Зуана склоняет голову. С тех пор как ей выделили в монастыре особую комнату для хранения аптечного оборудования, карнавальные марципановые фрукты Санта-Катерины стали славиться в городе не только ярким цветом, но и вкусом, подобным настоящему.
- Я посмотрю, что у меня есть в запасе.
- Особенно красная. В прошлом году клубнику съели сразу.
"Причем монахини старались не меньше гостей", - немилосердно думает Зуана.
- Сделаю, что смогу, но эту краску нам присылает епископ, сами мы ее не делаем, а у меня почти ничего не осталось.

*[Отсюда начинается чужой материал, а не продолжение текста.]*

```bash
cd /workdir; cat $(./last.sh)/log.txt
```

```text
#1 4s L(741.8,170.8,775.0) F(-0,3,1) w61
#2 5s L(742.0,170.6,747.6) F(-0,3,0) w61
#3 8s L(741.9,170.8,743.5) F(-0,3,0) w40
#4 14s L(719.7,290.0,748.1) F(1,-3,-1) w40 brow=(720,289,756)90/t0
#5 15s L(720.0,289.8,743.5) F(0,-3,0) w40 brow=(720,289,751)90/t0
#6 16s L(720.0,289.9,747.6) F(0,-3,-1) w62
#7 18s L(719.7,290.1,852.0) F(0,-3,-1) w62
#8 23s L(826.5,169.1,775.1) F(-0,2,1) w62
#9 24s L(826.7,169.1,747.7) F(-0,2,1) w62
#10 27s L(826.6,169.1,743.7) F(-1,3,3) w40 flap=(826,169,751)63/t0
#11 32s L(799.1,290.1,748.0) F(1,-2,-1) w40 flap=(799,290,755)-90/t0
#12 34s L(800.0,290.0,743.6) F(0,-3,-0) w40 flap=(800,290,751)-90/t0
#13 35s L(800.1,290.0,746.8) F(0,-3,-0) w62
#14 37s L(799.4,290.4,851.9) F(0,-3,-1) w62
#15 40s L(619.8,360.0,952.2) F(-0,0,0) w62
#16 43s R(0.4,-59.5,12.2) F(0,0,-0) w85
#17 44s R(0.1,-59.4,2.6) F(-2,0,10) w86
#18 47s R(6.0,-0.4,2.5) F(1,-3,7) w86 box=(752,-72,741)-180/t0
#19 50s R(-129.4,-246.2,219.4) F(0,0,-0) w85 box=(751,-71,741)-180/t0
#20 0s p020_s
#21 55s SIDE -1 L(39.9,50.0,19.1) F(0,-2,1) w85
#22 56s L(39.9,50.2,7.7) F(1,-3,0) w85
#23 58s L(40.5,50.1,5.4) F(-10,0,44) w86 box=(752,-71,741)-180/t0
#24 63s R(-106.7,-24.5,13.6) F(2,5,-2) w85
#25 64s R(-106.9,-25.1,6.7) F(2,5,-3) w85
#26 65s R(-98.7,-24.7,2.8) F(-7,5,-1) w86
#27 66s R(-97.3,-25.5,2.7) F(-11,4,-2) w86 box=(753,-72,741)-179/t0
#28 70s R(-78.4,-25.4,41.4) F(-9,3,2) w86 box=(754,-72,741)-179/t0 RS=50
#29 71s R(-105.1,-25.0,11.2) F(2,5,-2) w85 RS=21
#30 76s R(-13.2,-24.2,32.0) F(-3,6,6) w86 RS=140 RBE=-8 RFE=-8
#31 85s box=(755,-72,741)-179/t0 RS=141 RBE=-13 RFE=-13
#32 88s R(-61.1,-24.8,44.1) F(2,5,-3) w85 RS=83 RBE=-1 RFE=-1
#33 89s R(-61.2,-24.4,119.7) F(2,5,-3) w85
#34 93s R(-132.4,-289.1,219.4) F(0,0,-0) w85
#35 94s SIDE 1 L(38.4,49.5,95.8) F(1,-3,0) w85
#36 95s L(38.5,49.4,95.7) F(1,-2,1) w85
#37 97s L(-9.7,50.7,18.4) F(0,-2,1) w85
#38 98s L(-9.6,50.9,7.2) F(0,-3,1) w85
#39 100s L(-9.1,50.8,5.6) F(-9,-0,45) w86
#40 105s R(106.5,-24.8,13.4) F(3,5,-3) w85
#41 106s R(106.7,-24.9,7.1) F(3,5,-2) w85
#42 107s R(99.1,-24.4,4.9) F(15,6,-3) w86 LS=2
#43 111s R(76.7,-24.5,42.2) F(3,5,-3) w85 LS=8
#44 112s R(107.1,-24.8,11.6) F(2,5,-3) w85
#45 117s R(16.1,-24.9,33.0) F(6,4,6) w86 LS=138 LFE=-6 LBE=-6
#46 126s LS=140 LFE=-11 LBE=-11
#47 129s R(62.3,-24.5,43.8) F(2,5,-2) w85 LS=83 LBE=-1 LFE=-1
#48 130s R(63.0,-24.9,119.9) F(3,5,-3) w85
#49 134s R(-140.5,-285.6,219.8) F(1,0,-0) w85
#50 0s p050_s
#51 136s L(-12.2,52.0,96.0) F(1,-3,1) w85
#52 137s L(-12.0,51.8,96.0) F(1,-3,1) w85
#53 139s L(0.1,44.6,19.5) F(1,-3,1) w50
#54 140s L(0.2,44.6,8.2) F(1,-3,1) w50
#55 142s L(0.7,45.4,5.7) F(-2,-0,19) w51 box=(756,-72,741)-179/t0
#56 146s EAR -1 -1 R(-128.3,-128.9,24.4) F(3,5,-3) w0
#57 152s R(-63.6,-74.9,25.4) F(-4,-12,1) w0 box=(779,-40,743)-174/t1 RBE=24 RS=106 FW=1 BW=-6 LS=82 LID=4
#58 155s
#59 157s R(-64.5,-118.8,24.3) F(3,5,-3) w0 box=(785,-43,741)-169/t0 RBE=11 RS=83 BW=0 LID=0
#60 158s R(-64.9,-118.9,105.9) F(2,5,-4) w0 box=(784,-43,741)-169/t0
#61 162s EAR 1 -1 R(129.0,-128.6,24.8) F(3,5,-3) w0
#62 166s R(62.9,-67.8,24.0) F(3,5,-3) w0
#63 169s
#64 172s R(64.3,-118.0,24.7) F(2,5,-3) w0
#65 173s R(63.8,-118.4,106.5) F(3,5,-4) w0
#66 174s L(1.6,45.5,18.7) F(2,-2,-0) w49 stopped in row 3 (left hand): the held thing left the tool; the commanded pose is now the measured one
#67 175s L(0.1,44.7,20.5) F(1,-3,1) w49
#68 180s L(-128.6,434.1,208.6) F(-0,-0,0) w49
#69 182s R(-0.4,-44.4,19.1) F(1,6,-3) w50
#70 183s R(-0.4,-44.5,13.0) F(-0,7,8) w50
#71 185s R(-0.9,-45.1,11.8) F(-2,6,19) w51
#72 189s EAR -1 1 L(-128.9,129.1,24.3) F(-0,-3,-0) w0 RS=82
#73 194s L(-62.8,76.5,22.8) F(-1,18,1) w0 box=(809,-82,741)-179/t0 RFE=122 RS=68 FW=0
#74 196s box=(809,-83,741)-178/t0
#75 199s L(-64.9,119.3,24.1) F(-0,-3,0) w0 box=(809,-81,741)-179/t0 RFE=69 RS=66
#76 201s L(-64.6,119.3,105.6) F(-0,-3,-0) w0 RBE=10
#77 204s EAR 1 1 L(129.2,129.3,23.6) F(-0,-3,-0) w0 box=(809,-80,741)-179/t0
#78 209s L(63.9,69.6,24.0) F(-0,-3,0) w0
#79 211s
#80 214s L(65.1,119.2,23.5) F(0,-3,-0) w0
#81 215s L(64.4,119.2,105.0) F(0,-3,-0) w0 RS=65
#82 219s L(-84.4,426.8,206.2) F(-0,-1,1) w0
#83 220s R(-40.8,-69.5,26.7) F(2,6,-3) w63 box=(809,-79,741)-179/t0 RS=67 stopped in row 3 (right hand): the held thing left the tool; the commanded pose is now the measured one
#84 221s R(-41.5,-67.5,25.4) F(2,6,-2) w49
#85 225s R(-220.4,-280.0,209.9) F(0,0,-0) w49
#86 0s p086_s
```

Тут Зуана снова ловит взгляд Серафины. Они уже говорили об этом в аптеке: в мире за стенами монастыря краситель из кошенили - настоящее сокровище, которым за бешеные деньги торгуют испанцы, привозя его из Нового Света; он так дорог, что, только став единственным аптекарем епископа, Санта-Катерина смогла рассчитывать на нечастые "подарки" из дворца. И репутация кошенили вполне заслужена, ибо все, к чему она ни прикоснется - от кардинальской мантии до женских губ, - обретает стойкий и яркий красный цвет. Федерика, надо полагать, слишком редко заглядывает куда-нибудь, кроме своих духовок, иначе заметила бы, что у монахинь, налегавших на марципановую клубнику, в первые дни Великого поста губы алели столь же соблазнительно, как и у придворных дам.